Deadlock simulation using std::mutex

Question

I have following example:

template <typename T>
class container
{
public:
    std::mutex _lock;
    std::set<T> _elements;

    void add(T element)
    {
        _elements.insert(element);
    }

    void remove(T element)
    {
        _elements.erase(element);
    }
};

void exchange(container<int>& cont1, container<int>& cont2, int value)
    {
        cont1._lock.lock();
        std::this_thread::sleep_for(std::chrono::seconds(1));

        cont2._lock.lock();

        cont1.remove(value);
        cont2.add(value);

        cont1._lock.unlock();
        cont2._lock.unlock();
    }

    int main() 
    {
        container<int> cont1, cont2;

        cont1.add(1);
        cont2.add(2);

        std::thread t1(exchange, std::ref(cont1), std::ref(cont2), 1);
        std::thread t2(exchange, std::ref(cont2), std::ref(cont1), 2);

        t1.join();
        t2.join();

        return 0;
    }

In this case I'm expiriencing a deadlock. But when I use std::lock_guard instead of manually locking and unlocking mutextes I have no deadlock. Why?

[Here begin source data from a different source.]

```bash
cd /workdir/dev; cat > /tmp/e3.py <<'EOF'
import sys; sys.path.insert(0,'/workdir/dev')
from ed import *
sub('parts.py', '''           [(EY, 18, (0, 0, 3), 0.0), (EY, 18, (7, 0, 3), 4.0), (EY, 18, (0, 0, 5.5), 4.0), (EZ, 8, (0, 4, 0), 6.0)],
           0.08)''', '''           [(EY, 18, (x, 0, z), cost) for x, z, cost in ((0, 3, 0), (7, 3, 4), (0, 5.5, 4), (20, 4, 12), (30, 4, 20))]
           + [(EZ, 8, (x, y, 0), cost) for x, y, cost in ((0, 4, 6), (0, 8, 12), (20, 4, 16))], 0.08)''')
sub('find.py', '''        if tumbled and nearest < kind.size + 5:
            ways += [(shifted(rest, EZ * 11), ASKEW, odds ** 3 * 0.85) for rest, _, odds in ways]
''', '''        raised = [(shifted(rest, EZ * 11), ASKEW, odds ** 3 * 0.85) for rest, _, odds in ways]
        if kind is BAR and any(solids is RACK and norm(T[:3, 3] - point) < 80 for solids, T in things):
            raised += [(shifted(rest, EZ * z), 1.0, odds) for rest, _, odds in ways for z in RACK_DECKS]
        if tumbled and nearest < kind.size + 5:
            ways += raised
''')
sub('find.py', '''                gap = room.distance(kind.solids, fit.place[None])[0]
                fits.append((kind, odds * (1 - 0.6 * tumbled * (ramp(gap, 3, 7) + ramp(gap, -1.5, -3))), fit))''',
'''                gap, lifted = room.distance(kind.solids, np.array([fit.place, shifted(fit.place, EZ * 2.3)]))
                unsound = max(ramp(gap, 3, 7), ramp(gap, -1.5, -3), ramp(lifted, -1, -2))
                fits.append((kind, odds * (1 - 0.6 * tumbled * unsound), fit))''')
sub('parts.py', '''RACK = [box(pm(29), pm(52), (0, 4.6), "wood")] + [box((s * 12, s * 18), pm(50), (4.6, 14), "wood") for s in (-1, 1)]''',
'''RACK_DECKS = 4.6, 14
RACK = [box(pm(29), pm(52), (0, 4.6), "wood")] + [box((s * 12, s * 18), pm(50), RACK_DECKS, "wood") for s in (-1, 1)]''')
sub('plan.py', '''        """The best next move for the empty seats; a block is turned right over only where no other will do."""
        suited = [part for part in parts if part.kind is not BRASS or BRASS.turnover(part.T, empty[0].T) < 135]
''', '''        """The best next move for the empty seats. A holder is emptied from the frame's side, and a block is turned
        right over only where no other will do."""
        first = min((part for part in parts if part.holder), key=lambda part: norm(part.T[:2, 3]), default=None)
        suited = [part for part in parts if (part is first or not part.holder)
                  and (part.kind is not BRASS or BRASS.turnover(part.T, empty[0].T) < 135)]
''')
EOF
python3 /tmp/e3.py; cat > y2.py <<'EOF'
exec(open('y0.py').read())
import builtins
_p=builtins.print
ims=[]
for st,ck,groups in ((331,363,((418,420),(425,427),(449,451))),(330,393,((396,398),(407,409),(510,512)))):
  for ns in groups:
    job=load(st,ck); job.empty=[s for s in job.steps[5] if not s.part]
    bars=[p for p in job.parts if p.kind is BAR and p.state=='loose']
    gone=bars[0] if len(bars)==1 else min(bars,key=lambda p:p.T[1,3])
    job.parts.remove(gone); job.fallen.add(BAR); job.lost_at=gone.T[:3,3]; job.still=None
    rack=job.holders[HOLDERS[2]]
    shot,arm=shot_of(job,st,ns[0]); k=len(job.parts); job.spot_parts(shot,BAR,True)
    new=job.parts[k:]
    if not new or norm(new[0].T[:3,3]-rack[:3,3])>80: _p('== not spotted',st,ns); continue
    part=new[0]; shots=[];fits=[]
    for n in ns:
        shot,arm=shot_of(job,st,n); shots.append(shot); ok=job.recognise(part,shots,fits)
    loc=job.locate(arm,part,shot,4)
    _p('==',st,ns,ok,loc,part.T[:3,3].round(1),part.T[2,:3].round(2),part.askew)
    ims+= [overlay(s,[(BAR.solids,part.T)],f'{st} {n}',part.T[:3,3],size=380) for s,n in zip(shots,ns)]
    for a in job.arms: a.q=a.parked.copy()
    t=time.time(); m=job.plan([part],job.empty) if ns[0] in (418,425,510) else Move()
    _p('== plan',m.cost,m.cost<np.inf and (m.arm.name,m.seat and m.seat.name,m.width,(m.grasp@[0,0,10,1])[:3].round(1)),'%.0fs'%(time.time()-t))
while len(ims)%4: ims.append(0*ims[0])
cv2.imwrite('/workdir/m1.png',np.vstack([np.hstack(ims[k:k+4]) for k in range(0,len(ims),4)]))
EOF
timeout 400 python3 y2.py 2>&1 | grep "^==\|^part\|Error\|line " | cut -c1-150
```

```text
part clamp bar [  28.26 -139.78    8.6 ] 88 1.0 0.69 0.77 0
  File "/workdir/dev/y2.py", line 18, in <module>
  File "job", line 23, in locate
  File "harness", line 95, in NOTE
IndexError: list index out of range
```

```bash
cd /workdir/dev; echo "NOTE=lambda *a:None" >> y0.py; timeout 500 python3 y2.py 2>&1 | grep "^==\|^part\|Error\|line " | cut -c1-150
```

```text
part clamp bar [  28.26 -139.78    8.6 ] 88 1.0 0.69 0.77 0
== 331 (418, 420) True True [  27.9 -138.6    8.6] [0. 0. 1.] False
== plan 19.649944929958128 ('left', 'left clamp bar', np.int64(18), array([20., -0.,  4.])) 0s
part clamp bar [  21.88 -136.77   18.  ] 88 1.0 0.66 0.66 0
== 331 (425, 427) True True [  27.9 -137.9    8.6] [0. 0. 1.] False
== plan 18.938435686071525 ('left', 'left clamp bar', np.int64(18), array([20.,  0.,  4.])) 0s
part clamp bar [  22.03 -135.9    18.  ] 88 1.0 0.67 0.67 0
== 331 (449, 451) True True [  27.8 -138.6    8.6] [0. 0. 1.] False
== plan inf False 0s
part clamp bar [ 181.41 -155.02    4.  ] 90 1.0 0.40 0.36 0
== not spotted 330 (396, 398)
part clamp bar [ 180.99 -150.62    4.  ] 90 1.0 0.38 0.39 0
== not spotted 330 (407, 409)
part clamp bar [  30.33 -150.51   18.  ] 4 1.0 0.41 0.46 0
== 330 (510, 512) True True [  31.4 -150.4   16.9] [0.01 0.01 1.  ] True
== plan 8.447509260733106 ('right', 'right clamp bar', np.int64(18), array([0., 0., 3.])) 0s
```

void exchange(container<int>& cont1, container<int>& cont2, int value)
{
    std::lock_guard<std::mutex>(cont1._lock);
    std::this_thread::sleep_for(std::chrono::seconds(1));

    std::lock_guard<std::mutex>(cont2._lock);

    cont1.remove(value);
    cont2.add(value);
}

Answer 1

Your two code snippets are not comparable. The second snippet locks and immediately unlocks each mutex as the temporary lock_guard object is destroyed at the semicolon:

std::lock_guard<std::mutex>(cont1._lock);  // temporary object

The correct way to use lock guards is to make scoped variables of them:

{
    std::lock_guard<std::mutex> lock(my_mutex);

    // critical section here

}   // end of critical section, "lock" is destroyed, calling mutex.unlock()

(Note that there is another common error that's similar but different:

std::mutex mu;
// ...
std::lock_guard(mu);

This declares a variable named mu (just like int(n);). However, this code is ill-formed because std::lock_guard does not have a default constructor. But it would compile with, say, std::unique_lock, and it also would not end up locking anything.)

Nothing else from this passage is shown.